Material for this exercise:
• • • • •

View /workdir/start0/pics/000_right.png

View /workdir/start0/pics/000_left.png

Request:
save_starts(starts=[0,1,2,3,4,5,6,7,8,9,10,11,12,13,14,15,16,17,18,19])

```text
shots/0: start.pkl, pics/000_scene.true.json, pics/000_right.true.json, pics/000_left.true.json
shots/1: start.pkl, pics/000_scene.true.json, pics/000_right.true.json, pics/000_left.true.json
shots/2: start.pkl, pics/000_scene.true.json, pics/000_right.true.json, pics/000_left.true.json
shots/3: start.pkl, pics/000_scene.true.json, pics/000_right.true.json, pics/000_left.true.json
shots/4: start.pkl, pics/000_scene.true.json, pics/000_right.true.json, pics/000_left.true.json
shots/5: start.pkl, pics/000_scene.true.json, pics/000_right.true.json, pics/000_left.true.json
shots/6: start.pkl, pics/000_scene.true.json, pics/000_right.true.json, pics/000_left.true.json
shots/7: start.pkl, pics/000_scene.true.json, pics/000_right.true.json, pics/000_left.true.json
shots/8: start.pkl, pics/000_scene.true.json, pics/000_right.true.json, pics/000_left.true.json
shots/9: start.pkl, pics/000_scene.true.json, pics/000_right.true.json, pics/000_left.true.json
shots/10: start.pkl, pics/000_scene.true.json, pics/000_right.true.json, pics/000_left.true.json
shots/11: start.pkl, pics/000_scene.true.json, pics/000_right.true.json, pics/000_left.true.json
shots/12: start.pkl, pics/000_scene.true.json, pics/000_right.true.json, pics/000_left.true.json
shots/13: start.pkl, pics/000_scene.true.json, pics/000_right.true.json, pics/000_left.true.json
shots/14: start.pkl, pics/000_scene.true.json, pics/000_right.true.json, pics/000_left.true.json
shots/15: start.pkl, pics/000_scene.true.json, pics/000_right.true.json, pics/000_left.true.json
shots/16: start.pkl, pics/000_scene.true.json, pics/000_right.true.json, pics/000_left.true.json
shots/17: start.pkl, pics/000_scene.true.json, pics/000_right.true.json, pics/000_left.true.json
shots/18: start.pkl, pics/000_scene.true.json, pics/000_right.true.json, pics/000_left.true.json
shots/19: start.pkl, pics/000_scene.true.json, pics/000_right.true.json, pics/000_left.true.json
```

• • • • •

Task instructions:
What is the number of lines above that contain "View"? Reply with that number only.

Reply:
2